Roopshri Resorts doubles revenue as profits slump 80%
A surge in finance costs and other expenses eroded margins despite a strong jump in top-line growth for the fiscal year ended March 2026.
What's new with Roopshri Resorts Ltd.
- Annual revenue reached ₹266.99 lacs, compared to ₹142.83 lacs in FY25.
- Higher finance and operating costs caused net profits to drop nearly 80%.
- The board appointed an internal auditor alongside the release of audited results.
Why this matters for Roopshri Resorts Ltd.
Revenue gains are often masking underlying margin pressure in small-cap hospitality. With finance costs rising, the business is scaling its top line at the expense of bottom-line stability.
What we're watching
- Whether the internal auditor appointment leads to tighter expense management.
- Any shift in debt levels that might alleviate the high finance cost burden.

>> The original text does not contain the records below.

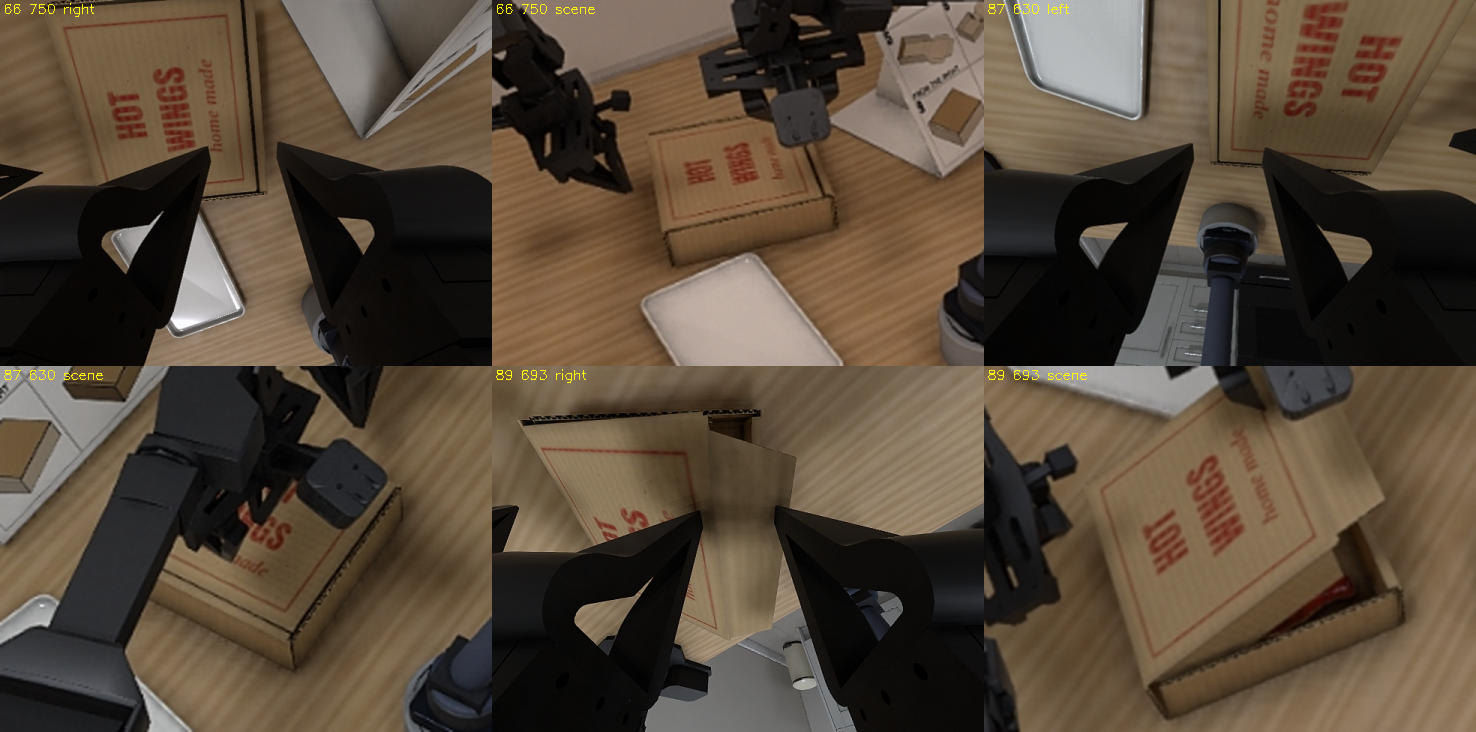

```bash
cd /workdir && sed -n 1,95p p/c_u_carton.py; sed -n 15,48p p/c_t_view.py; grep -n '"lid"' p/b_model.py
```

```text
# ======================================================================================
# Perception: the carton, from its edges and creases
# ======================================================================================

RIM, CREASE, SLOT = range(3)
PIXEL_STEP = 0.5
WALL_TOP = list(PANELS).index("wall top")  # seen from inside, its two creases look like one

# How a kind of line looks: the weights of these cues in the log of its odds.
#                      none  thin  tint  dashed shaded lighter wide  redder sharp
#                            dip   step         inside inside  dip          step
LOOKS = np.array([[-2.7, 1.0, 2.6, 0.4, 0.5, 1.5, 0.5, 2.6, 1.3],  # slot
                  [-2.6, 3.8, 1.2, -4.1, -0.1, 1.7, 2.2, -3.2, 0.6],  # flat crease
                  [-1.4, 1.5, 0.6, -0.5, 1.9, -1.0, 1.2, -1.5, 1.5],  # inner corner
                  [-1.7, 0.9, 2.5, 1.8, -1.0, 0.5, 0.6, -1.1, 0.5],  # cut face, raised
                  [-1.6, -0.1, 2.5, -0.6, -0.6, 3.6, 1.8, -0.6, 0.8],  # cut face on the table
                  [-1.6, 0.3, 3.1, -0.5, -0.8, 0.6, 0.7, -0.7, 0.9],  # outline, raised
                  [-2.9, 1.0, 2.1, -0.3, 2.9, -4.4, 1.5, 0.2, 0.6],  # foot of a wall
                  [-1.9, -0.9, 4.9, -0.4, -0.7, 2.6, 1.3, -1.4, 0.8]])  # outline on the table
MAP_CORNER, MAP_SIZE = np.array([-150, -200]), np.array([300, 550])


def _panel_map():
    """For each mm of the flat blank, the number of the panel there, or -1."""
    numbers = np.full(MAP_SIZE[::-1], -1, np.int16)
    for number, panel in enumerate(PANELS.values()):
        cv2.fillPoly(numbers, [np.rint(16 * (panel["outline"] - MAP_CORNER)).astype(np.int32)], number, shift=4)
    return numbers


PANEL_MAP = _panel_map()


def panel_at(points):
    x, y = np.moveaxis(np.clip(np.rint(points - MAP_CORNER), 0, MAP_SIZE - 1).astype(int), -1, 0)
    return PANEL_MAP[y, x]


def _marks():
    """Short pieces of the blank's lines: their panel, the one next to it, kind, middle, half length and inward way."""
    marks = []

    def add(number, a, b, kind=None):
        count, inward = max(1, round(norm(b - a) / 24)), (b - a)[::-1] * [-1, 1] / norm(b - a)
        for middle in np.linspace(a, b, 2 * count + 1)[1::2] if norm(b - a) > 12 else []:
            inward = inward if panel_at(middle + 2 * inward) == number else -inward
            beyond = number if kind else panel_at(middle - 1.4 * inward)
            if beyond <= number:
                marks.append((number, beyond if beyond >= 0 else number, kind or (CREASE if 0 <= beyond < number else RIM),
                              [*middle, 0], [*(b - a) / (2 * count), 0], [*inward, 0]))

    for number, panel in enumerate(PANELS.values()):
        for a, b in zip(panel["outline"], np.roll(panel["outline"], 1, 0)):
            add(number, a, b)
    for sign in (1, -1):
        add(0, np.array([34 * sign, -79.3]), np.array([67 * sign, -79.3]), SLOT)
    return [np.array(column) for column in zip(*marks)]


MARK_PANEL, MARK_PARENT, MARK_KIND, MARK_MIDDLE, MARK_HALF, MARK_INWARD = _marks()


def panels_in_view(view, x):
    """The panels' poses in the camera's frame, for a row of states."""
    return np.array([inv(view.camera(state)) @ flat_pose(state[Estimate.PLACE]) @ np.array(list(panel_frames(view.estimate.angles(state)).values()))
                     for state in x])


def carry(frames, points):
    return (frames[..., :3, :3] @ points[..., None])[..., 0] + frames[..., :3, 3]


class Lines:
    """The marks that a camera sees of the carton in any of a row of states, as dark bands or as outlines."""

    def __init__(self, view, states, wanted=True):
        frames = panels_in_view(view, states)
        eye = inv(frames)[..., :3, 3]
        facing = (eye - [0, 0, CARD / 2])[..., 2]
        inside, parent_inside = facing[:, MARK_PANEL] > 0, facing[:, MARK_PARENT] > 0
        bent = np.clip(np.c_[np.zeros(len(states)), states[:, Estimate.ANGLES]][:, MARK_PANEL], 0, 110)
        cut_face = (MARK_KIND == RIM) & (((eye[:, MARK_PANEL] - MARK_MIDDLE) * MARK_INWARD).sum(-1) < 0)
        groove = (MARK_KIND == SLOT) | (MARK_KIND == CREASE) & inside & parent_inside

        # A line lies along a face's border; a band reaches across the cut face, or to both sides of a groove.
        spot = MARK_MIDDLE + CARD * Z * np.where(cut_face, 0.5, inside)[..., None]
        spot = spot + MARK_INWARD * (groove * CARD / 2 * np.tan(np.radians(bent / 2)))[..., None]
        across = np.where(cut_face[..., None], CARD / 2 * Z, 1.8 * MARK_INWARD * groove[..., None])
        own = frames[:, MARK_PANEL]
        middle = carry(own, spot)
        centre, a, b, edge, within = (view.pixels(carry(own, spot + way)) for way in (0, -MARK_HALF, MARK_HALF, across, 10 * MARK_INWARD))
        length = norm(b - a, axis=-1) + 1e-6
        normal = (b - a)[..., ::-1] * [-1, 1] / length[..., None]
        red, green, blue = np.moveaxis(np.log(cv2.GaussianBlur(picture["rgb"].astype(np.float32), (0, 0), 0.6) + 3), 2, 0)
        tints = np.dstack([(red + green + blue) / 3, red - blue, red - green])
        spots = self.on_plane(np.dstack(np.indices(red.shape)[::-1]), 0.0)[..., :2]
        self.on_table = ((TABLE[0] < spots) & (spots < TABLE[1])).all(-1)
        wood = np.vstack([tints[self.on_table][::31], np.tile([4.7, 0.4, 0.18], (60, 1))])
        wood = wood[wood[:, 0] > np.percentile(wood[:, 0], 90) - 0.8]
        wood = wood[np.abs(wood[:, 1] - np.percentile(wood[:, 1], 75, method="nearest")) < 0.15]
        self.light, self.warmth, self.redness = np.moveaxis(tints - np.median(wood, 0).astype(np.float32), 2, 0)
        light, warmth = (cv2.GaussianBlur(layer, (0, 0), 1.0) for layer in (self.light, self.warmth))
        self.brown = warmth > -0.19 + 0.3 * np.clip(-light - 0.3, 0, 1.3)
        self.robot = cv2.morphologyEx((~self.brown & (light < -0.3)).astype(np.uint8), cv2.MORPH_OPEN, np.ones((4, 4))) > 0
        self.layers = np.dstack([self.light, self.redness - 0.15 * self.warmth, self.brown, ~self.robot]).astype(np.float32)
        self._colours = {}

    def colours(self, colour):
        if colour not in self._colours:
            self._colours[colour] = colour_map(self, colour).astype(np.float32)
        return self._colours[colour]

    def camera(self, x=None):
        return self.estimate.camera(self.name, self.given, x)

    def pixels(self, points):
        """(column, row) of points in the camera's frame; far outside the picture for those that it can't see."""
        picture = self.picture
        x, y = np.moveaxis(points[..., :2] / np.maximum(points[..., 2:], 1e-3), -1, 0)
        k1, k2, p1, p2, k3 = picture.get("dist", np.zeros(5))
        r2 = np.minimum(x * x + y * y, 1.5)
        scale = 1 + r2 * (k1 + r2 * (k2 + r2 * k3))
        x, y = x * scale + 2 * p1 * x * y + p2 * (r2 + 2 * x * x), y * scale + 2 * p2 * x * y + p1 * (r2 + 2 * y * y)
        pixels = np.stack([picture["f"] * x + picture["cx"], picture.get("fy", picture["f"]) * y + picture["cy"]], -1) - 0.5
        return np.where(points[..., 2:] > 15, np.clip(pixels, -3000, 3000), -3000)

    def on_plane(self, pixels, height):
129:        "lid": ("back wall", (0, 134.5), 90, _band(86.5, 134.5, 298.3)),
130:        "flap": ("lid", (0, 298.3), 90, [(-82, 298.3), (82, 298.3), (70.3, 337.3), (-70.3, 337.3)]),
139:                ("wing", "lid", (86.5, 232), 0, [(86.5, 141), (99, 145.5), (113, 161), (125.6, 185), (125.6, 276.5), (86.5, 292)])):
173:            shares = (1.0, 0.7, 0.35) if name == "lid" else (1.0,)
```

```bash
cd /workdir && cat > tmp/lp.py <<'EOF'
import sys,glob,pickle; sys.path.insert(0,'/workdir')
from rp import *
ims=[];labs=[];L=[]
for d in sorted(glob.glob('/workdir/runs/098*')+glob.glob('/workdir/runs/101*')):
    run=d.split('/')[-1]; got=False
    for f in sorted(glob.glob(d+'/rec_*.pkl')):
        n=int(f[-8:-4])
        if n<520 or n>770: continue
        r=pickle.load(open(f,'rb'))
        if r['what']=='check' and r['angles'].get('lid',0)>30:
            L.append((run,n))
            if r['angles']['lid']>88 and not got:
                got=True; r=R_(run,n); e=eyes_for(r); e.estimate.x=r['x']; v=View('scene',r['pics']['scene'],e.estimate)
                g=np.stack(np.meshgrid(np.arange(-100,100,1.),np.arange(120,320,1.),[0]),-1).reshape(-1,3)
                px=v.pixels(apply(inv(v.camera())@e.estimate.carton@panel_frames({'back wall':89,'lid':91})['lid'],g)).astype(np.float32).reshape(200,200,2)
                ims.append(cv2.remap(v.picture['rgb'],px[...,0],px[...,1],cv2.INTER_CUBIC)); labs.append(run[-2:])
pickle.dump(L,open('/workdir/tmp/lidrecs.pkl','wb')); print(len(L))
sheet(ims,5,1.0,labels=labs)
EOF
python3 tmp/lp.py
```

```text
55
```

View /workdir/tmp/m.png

- Margin recovery in upcoming quarterly filings.
The full read
Roopshri Resorts grew its annual revenue to ₹266.99 lacs for the year ended March 31, 2026, marking a significant increase over the ₹142.83 lacs reported in the prior year. However, that growth did not reach the bottom line. Net profit plummeted to ₹9.07 lacs, down from ₹45.13 lacs a year earlier. The gap is the direct result of a sharp increase in finance costs and general operating expenses. The auditor provided an unmodified report, and the board used the meeting to appoint an internal auditor. As a nano-cap firm, the results carry no surprise strategic shifts. The reality remains that the company is struggling to manage its rising overheads despite a meaningful lift in customer revenue. Investors face the classic small-company trade-off: top-line expansion that currently lacks profitable execution.